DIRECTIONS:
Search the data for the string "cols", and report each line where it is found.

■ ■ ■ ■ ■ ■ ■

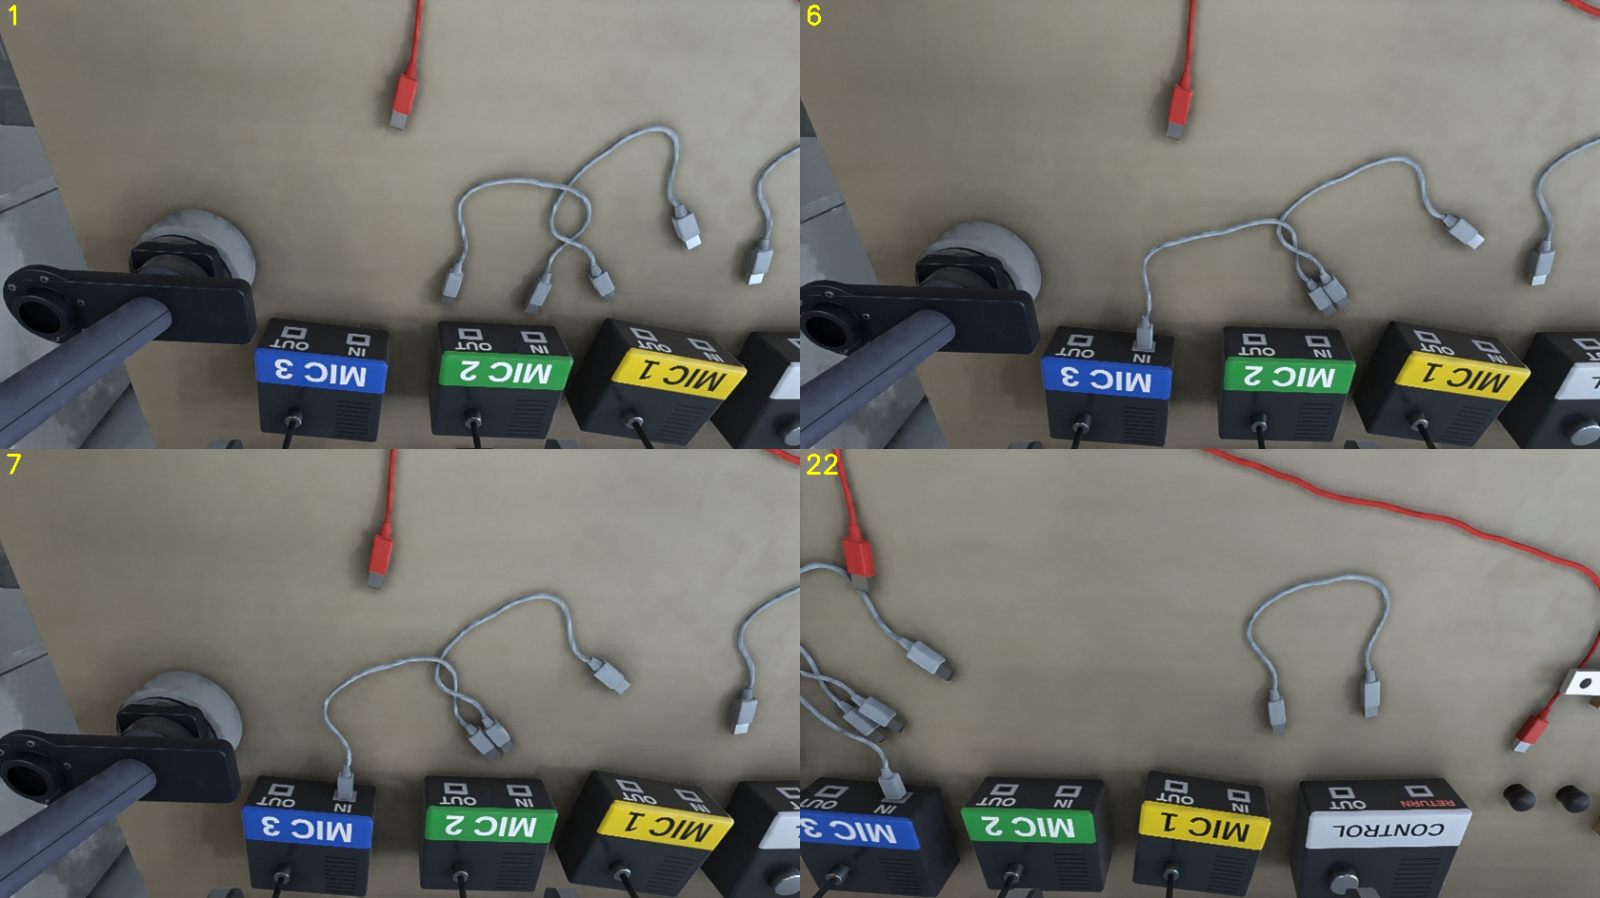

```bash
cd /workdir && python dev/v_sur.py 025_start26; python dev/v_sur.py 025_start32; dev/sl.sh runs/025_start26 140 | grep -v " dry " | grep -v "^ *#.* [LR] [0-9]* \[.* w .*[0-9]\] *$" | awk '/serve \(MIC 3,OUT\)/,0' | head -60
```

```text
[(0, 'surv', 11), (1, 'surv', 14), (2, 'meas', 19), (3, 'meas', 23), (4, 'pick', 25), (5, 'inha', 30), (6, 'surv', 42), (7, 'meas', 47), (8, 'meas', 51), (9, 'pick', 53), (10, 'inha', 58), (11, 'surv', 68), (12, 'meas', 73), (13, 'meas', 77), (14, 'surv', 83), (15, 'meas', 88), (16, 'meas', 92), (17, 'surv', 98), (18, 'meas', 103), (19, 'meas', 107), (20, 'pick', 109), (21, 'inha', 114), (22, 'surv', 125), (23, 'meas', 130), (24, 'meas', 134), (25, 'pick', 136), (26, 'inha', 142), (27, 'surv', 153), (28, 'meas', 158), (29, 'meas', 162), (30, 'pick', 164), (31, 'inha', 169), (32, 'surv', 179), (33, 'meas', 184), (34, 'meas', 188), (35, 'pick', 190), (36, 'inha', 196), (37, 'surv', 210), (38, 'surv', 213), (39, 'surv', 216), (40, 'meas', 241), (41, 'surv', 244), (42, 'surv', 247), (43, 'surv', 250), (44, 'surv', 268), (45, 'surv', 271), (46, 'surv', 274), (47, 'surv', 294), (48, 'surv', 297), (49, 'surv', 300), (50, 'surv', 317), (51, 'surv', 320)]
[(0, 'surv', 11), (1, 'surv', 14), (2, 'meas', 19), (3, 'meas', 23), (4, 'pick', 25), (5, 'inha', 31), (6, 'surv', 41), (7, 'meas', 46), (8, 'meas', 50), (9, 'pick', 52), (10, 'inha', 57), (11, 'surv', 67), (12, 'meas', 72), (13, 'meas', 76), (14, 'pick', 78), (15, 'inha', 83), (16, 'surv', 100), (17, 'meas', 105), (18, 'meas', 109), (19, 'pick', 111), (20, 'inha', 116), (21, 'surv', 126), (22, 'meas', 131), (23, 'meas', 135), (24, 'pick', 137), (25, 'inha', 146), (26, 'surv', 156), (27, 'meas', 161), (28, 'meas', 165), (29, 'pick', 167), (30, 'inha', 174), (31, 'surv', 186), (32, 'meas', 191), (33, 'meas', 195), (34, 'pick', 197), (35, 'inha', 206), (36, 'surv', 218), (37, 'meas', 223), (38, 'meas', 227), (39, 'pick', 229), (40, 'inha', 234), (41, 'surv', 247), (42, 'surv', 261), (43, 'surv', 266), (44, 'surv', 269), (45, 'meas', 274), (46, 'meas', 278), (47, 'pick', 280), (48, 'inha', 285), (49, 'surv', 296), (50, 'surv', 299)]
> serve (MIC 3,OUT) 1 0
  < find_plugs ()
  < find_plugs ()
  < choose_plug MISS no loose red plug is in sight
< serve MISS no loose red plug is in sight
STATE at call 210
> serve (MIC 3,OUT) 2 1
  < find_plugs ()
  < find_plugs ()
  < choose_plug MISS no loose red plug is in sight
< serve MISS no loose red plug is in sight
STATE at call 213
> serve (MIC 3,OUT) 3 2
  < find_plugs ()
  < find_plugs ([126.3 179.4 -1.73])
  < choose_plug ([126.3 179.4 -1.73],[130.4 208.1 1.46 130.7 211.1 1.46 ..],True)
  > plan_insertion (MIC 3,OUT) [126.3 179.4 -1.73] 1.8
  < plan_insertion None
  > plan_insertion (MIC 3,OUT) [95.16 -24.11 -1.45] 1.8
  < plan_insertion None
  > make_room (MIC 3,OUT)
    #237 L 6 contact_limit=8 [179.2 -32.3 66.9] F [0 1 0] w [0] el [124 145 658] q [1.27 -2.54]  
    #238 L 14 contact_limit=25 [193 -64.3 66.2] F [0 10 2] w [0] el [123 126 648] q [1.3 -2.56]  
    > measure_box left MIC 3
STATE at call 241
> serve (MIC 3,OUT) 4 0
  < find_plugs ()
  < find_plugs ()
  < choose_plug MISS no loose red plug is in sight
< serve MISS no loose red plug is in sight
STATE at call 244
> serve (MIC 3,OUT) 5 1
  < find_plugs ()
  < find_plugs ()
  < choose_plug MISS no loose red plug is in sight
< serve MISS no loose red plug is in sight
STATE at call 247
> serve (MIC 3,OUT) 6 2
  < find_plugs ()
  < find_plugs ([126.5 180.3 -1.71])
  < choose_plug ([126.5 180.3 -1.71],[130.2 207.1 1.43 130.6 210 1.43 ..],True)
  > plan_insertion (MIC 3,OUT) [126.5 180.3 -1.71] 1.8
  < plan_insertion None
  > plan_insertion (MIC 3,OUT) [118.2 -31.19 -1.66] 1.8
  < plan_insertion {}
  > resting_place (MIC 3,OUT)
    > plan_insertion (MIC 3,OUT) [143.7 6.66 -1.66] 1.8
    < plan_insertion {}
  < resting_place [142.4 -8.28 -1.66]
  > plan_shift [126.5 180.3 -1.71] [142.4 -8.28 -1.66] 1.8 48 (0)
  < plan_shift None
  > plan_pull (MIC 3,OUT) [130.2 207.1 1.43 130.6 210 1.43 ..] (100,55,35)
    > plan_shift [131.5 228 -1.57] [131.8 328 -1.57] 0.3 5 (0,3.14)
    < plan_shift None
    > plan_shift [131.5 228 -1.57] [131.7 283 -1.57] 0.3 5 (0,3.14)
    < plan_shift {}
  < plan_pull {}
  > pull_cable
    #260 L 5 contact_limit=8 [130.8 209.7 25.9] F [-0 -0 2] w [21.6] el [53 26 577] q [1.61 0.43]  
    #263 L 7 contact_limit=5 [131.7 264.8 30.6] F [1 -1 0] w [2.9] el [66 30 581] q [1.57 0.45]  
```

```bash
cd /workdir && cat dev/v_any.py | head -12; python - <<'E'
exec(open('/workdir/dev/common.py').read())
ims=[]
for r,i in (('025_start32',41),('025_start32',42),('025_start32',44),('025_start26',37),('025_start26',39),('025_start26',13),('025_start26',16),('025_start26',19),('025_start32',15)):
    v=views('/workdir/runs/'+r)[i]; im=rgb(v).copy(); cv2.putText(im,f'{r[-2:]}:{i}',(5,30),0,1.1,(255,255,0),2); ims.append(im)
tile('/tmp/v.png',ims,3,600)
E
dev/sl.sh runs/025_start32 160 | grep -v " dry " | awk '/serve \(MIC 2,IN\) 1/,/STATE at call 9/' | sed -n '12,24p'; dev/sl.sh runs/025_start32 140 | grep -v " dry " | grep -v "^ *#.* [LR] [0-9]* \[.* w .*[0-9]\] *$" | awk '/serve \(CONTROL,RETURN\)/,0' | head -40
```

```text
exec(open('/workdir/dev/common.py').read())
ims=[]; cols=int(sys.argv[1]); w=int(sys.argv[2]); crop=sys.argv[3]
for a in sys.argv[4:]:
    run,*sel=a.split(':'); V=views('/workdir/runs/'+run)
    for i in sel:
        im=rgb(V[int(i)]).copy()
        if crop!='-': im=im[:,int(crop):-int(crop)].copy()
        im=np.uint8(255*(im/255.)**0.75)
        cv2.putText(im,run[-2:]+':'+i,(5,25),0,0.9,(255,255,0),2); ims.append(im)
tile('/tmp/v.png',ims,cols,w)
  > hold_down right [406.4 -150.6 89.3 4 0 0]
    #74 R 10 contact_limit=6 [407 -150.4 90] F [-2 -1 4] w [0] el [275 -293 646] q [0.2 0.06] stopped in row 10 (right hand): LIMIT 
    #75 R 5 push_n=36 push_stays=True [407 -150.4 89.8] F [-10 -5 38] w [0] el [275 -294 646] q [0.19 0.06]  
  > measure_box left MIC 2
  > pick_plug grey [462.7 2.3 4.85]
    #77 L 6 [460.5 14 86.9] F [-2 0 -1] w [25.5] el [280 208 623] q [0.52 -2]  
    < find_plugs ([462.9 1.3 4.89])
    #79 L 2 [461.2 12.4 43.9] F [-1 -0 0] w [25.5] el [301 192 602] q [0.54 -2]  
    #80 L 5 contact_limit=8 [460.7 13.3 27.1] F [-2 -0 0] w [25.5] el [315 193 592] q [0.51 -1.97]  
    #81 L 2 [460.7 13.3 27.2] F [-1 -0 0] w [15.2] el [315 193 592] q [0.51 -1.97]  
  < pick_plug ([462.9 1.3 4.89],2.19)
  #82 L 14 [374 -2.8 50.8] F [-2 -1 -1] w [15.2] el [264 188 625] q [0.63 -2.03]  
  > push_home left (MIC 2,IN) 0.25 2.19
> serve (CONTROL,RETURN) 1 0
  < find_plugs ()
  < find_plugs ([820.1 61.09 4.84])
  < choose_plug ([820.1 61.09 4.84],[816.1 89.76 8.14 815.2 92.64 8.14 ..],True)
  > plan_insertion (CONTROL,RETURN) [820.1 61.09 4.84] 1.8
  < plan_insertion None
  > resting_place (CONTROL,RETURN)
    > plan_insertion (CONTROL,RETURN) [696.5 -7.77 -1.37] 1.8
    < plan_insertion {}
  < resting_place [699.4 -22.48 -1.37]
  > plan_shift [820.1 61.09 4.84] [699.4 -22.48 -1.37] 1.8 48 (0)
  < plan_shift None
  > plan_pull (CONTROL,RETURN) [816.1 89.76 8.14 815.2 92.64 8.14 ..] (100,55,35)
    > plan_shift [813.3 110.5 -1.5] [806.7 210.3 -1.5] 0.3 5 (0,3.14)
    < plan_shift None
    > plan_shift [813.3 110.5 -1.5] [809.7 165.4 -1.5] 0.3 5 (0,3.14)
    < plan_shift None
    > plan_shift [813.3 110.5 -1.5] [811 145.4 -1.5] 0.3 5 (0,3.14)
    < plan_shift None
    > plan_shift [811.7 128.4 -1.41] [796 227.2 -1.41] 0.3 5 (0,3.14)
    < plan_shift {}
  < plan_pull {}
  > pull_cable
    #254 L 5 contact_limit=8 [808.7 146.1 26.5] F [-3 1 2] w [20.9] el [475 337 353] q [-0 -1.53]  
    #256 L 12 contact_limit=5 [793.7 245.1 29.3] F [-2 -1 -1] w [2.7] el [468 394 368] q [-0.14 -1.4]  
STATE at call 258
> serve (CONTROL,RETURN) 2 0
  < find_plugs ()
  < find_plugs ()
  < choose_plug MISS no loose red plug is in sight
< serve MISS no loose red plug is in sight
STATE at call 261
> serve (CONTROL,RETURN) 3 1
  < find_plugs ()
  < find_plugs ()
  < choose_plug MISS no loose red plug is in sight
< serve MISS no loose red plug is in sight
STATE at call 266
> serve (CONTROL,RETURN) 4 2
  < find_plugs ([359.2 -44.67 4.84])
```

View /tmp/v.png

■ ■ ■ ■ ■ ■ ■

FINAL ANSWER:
ims=[]; cols=int(sys.argv[1]); w=int(sys.argv[2]); crop=sys.argv[3]
tile('/tmp/v.png',ims,cols,w)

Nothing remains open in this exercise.